Quelles sont les rencontres importantes que vous avez faites dans le monde de l’art?

Des rencontres importantes dans le milieu de l’art, j’en fais tous les jours, même en vacances ! Avant de travailler pour l’Affordable Art Fair, j’ai eu la chance de travailler sur un projet avec l’artiste belge Jean-Luc Moerman. Ça a été ma première rencontre avec un artiste.

J’ai tout de suite adoré ses traits qui s’apparentent à des motifs de tatouages, ses lignes qui se croisent et s’entrecroisent et j’aime que l’on retrouve dans ses dessins sur toiles, des photos, des animaux empaillés, des murs d’habitations, des couleurs vives… Bref comme dirait Jean-Luc lui-même :

Ca part dans tous les sens!

Parlez-nous de vos plus beaux souvenirs lors de l’organisation de l’Affordable Art Fair…

Je dirais que ma première foire en tant que Directrice est un merveilleux souvenir. Quelle fierté !

Un an de préparation où l’on travaille, avec Louise (Louise Malfait, Fair Manager), à peaufiner chaque détail. Cela nous demande beaucoup d’implication professionnelle qui oblige parfois à certaines concessions sur le plan personnel.

Pour la 9ème édition de l’Affordable Art Fair nous avons fait venir une artiste que l’on a découverte sur internet ; Emmanuelle Moureaux. L’artiste nous a fait l’honneur d’installer son œuvre « 100 COLORS » à l’entrée de la foire. Moment très fort pour Louise et moi.

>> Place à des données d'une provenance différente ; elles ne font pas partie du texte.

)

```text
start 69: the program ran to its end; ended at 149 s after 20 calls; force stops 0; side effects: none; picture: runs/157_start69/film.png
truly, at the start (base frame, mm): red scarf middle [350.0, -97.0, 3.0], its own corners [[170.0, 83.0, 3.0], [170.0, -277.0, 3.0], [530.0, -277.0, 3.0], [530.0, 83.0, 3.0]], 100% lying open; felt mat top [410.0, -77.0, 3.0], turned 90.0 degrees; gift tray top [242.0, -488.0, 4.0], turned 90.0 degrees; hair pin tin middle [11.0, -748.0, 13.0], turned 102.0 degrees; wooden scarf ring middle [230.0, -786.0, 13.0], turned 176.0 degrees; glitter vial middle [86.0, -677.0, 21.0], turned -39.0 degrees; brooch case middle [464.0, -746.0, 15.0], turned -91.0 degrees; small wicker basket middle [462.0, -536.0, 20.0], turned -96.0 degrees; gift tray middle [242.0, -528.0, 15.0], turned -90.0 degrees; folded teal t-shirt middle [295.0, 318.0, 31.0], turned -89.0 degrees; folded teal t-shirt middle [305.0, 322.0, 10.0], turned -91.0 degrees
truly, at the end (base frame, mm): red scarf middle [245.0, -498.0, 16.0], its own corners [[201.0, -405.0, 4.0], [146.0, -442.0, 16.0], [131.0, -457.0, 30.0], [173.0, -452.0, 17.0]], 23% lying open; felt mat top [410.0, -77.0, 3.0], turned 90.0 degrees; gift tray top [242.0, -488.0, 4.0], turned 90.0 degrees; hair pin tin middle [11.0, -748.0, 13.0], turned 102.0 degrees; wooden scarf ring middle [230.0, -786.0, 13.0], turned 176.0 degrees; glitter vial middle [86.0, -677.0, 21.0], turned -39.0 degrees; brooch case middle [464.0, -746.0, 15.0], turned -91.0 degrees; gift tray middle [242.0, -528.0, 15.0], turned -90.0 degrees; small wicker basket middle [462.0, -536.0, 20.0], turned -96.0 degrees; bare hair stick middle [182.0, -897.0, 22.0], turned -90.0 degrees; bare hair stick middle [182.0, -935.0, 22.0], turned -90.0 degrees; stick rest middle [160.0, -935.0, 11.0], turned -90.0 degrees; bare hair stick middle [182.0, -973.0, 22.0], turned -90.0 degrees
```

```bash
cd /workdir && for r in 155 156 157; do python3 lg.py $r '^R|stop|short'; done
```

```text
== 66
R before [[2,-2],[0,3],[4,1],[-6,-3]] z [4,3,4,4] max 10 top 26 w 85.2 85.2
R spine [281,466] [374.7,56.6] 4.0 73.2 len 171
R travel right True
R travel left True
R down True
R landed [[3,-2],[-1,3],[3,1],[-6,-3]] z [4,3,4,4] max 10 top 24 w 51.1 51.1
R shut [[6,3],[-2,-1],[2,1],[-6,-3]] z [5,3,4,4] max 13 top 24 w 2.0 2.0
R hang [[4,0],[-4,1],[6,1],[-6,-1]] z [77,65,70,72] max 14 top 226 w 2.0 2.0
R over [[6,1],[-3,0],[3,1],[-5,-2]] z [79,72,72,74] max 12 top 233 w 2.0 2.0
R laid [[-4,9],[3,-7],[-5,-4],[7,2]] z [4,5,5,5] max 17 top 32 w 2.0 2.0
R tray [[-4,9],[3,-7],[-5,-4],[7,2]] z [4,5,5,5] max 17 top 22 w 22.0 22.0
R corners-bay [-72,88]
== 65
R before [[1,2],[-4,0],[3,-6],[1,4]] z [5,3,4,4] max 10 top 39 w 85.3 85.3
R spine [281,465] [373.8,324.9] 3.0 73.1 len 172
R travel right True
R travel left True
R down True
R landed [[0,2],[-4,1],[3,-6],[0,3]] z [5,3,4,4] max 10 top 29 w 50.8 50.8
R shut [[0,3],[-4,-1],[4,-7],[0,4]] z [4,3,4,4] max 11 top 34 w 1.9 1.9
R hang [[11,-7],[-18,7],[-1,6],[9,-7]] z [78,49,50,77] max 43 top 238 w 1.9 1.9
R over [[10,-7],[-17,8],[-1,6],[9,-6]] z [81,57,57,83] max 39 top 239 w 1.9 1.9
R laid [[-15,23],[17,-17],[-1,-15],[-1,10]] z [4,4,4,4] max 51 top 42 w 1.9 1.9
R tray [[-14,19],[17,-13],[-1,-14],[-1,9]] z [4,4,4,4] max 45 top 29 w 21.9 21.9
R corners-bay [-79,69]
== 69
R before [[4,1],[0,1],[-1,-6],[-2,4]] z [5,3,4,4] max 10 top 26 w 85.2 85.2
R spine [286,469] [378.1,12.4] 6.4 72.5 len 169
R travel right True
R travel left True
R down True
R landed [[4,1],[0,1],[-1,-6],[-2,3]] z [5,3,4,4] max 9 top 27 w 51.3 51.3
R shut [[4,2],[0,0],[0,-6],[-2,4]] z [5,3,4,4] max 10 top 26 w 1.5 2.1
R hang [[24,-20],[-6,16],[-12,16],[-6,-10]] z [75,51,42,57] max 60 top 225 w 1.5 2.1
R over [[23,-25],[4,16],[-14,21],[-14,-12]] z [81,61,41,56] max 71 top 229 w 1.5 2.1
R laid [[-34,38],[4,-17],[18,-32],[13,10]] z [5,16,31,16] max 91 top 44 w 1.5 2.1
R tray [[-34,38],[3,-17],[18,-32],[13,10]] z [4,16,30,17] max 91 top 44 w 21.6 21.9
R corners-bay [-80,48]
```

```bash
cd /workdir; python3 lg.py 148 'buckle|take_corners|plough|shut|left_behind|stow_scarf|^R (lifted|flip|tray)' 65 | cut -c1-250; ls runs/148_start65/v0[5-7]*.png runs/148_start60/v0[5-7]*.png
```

Il y a aussi et surtout cette montée d’adrénaline où toute l’équipe est pendue à son Talkie-Walkie en attendant mon « GO », signalant l’ouverture de la foire.

Que fait Géraldine Hubot pendant son temps libre ?

Avec une enfant d’à peine un an, j’ai beaucoup moins de temps libre qu’avant. J’essaye de le passer d’abord avec ma famille. Le week-end, on cuisine en amoureux, on bouquine, on se promène avec notre fille et on prend souvent la voiture pour flâner à Anvers.

Un mot sur votre sélection curatoriale pour La peau de l’ours?

Pour ma sélection curatoriale, j’ai choisi l’artiste, Grégory Decock, pour l’humour et l’énergie positive qu’il diffuse au travers de son art. Comme lorsqu’il détourne des installations routières, où un dos-d’âne devient le chapeau de Magritte et un sens interdit, un sourire. J’aime particulièrement sa série d’encre sur papier ‘Les nouveaux Chemins’. L’artiste donne de l’autonomie à son geste, l’encre parcours le papier de manière aléatoire pour aboutir à un résultat aux traits parfaits.

Un travail qui me ressemble : je me lance et puis je vois où cela mène… tout en essayant d’aboutir à un résultat.

Des souvenirs d’exposition?

La dernière exposition que je suis allée voir est ‘Elements’ réalisée par la curatrice Jennifer Plasman, une amie. Elle y présentait un artiste que j’adore, Sébastien Bonin.

Sinon celles de Robert Mapplethorpe et de Niki de Saint Phalle au Grand Palais, à Paris.